ALBANY — A state senator from Harlem has launched a invoice that may require the pension fund to disinvest from firms with ties to privately run prisons, the Each day Information has realized.
“There is no such thing as a cause a progressive state like New York ought to be benefiting from mass incarceration,” mentioned invoice sponsor Sen. Brian Benjamin, a Democrat.
“Passing this invoice wouldn’t solely be the proper factor to do morally, it could profit society economically.”
Underneath the invoice, the state controller, the only real trustee of the state pension fund, can be prohibited from investing in any shares, securities or different obligation of any firm or subsidiary that owns or invests in a for-profit firm that contracts with a authorities to run a jail.
Benjamin, the rating member on the Senate Civil Service and Pensions Committee, argued that “by their very nature, personal, for-profit prisons drive the inhumane observe of incarcerating low-income individuals of colour.”

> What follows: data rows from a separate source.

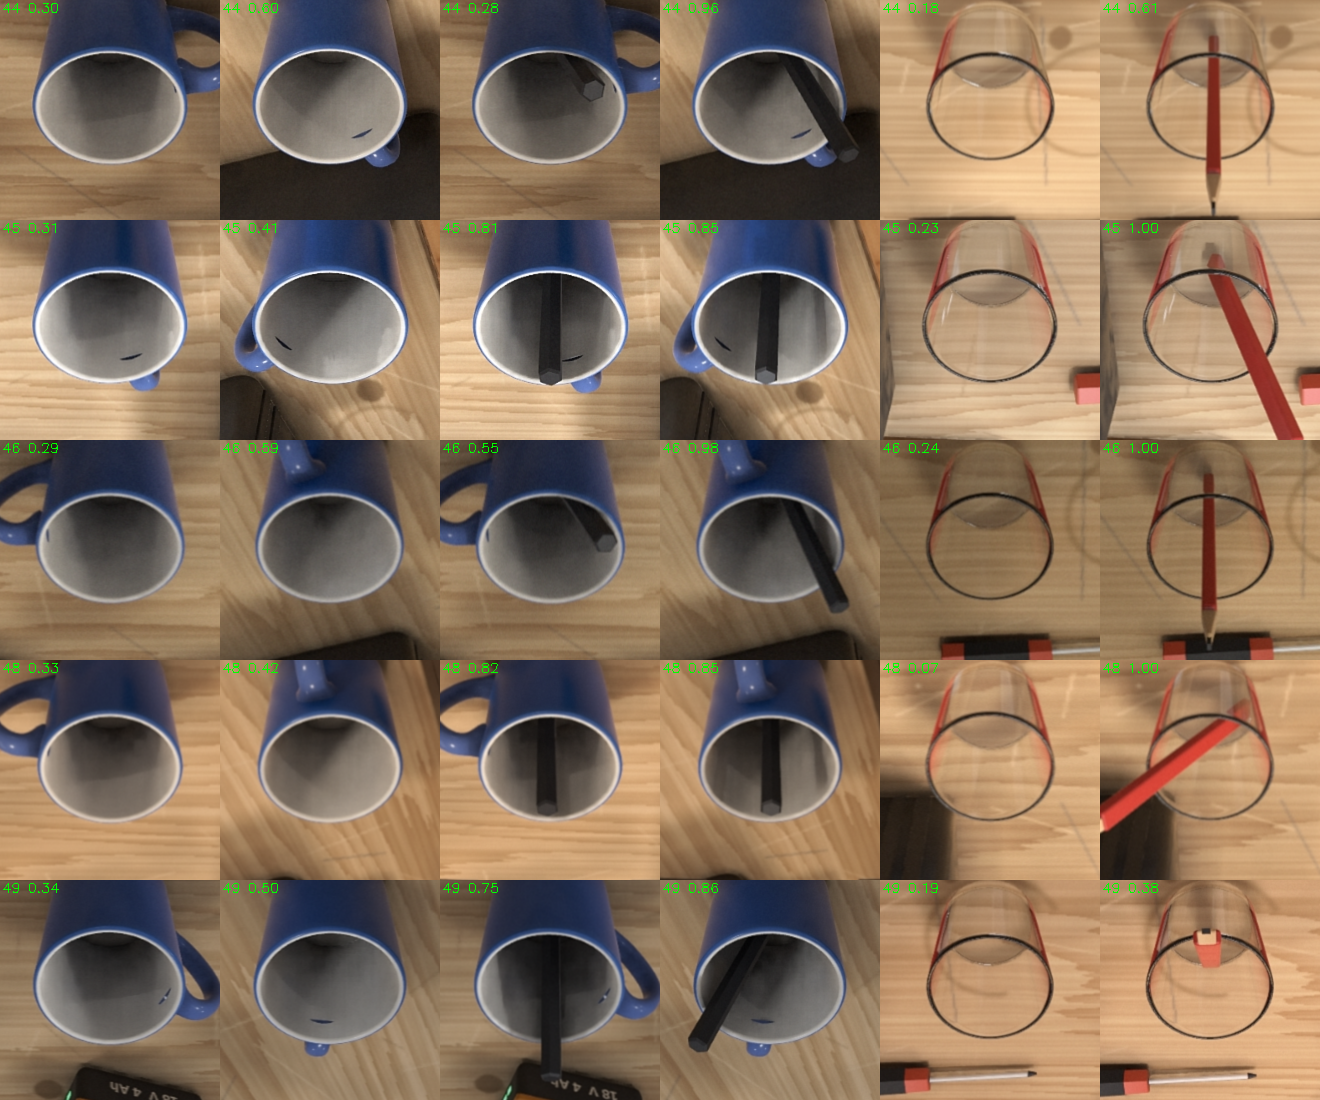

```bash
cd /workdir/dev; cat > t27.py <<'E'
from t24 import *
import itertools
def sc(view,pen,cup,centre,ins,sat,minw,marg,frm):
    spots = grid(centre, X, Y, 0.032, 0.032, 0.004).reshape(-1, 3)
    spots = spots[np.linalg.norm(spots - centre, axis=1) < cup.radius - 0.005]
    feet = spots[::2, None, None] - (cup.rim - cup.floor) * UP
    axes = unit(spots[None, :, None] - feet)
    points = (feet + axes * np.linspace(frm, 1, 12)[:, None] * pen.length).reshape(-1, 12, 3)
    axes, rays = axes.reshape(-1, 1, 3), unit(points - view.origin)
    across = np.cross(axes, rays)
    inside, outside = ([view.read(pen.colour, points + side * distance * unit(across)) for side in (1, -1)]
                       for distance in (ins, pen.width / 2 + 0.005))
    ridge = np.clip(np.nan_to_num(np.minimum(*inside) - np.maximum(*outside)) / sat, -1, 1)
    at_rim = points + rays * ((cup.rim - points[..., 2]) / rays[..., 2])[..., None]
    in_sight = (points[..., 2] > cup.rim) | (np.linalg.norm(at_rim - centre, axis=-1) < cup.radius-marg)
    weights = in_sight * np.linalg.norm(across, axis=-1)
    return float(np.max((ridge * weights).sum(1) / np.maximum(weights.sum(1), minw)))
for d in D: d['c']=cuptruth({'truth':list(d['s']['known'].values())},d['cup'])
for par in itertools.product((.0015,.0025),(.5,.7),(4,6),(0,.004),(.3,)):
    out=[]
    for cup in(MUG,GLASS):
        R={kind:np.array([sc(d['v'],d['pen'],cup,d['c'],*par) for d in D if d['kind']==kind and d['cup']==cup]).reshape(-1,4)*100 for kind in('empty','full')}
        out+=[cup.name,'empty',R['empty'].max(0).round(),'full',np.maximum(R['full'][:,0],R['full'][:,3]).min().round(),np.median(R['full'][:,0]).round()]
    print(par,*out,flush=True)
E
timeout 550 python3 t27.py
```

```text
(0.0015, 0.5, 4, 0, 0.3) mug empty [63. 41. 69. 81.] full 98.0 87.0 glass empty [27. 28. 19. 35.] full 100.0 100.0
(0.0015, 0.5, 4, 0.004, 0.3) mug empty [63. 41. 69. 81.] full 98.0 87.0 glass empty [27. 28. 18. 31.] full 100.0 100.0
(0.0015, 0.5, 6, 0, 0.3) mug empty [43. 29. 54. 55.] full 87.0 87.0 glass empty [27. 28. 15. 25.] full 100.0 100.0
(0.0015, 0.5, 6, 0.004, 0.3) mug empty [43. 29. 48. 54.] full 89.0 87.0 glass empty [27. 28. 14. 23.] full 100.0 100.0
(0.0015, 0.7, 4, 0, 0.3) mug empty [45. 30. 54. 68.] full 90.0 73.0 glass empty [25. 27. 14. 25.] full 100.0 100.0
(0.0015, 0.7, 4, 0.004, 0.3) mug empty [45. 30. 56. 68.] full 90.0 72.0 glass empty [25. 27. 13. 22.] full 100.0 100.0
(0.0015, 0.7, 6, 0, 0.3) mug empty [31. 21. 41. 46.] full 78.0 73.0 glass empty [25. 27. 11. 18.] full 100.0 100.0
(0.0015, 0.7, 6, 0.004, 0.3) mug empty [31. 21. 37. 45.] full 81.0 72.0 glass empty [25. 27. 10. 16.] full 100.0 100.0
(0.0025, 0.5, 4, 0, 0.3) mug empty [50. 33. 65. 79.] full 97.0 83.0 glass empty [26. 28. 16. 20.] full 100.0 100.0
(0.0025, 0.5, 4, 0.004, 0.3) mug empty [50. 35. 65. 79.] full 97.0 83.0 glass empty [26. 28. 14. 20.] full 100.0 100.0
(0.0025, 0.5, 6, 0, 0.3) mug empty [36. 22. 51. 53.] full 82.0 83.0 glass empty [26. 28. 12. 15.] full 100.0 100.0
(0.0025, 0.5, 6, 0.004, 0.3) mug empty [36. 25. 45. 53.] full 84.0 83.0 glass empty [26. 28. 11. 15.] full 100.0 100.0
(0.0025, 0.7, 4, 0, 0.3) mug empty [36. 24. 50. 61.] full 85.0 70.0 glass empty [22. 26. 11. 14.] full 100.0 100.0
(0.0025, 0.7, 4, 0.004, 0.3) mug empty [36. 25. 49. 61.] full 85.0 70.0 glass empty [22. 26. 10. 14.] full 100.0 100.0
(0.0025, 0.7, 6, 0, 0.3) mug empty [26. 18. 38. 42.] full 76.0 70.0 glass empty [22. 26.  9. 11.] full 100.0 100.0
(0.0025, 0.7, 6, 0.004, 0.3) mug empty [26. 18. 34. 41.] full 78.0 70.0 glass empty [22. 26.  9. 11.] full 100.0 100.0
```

A Benjamin spokesman mentioned the roughly $200 billion state pension fund has about $11.5 million invested in no less than two firms with ties to non-public prisons.
Jennifer Freeman, a spokeswoman for state Controller Thomas DiNapoli, could not affirm the precise quantity, however mentioned the holdings are “minimal.”
Freeman mentioned the controller’s workplace has spoken with Benjamin concerning the laws, however hasn’t taken a place.
DiNapoli in late 2015 introduced his workplace was taking steps to cut back and limit the fund’s funding in personal prisons.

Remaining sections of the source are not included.